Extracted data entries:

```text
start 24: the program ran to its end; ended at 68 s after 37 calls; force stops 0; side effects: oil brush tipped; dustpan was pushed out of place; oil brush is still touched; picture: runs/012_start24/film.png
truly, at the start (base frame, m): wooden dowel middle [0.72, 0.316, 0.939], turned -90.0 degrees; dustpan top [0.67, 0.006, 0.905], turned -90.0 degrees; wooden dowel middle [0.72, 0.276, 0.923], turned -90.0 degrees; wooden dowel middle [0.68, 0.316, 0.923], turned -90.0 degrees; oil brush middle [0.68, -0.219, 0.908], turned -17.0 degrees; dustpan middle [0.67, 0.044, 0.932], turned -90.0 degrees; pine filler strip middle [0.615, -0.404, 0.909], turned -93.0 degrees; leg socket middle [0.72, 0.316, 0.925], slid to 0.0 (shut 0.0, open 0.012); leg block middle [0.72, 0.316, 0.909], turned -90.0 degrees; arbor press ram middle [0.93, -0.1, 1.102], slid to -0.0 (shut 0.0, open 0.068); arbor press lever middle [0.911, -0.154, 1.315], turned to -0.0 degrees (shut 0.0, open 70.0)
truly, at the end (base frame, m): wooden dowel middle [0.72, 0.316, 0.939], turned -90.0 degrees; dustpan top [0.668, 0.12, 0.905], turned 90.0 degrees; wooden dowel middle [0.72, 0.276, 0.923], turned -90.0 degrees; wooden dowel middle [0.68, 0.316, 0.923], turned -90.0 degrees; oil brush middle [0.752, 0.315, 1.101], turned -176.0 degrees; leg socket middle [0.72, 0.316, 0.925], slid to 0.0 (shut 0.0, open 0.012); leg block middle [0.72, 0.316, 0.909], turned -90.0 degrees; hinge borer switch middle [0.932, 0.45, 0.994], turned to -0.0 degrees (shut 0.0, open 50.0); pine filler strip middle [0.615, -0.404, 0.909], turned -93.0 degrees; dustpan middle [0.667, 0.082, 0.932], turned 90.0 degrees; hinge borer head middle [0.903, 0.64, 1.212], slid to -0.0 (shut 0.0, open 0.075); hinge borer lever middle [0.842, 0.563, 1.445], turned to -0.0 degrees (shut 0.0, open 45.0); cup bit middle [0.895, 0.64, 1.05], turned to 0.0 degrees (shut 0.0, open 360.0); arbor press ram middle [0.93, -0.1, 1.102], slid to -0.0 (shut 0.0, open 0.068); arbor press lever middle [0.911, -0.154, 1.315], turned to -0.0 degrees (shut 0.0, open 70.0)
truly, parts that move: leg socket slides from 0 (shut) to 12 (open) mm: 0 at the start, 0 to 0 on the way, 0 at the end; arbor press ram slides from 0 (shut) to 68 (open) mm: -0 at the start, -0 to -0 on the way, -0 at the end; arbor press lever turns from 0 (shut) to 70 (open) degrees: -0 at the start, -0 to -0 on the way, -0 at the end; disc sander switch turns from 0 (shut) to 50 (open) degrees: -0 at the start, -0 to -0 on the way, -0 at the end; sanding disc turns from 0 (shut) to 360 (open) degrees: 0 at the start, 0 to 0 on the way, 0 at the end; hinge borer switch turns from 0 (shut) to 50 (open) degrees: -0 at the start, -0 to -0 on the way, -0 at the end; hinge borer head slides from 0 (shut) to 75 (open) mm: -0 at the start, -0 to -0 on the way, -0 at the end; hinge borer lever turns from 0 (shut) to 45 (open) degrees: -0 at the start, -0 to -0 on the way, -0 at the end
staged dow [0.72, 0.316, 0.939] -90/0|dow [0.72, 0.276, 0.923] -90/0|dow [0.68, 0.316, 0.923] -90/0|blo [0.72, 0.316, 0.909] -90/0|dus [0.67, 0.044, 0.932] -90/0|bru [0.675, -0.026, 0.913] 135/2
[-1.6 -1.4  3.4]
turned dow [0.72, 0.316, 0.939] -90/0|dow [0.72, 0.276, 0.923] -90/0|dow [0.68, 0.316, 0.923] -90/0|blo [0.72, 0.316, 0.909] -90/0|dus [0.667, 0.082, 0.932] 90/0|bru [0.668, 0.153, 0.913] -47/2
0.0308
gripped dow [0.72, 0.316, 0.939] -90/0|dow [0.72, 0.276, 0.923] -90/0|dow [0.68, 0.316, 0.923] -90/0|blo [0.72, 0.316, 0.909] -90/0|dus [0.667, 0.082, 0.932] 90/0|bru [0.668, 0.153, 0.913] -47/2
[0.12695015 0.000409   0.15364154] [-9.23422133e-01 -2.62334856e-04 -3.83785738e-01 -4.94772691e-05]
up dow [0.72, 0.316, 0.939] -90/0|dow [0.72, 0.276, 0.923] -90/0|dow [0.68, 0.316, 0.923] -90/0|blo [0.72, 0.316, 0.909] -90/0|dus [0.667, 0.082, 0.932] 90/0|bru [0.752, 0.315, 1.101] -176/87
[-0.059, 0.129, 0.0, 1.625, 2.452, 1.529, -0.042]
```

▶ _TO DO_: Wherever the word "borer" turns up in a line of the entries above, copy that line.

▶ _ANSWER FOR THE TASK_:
truly, at the end (base frame, m): wooden dowel middle [0.72, 0.316, 0.939], turned -90.0 degrees; dustpan top [0.668, 0.12, 0.905], turned 90.0 degrees; wooden dowel middle [0.72, 0.276, 0.923], turned -90.0 degrees; wooden dowel middle [0.68, 0.316, 0.923], turned -90.0 degrees; oil brush middle [0.752, 0.315, 1.101], turned -176.0 degrees; leg socket middle [0.72, 0.316, 0.925], slid to 0.0 (shut 0.0, open 0.012); leg block middle [0.72, 0.316, 0.909], turned -90.0 degrees; hinge borer switch middle [0.932, 0.45, 0.994], turned to -0.0 degrees (shut 0.0, open 50.0); pine filler strip middle [0.615, -0.404, 0.909], turned -93.0 degrees; dustpan middle [0.667, 0.082, 0.932], turned 90.0 degrees; hinge borer head middle [0.903, 0.64, 1.212], slid to -0.0 (shut 0.0, open 0.075); hinge borer lever middle [0.842, 0.563, 1.445], turned to -0.0 degrees (shut 0.0, open 45.0); cup bit middle [0.895, 0.64, 1.05], turned to 0.0 degrees (shut 0.0, open 360.0); arbor press ram middle [0.93, -0.1, 1.102], slid to -0.0 (shut 0.0, open 0.068); arbor press lever middle [0.911, -0.154, 1.315], turned to -0.0 degrees (shut 0.0, open 70.0)
truly, parts that move: leg socket slides from 0 (shut) to 12 (open) mm: 0 at the start, 0 to 0 on the way, 0 at the end; arbor press ram slides from 0 (shut) to 68 (open) mm: -0 at the start, -0 to -0 on the way, -0 at the end; arbor press lever turns from 0 (shut) to 70 (open) degrees: -0 at the start, -0 to -0 on the way, -0 at the end; disc sander switch turns from 0 (shut) to 50 (open) degrees: -0 at the start, -0 to -0 on the way, -0 at the end; sanding disc turns from 0 (shut) to 360 (open) degrees: 0 at the start, 0 to 0 on the way, 0 at the end; hinge borer switch turns from 0 (shut) to 50 (open) degrees: -0 at the start, -0 to -0 on the way, -0 at the end; hinge borer head slides from 0 (shut) to 75 (open) mm: -0 at the start, -0 to -0 on the way, -0 at the end; hinge borer lever turns from 0 (shut) to 45 (open) degrees: -0 at the start, -0 to -0 on the way, -0 at the end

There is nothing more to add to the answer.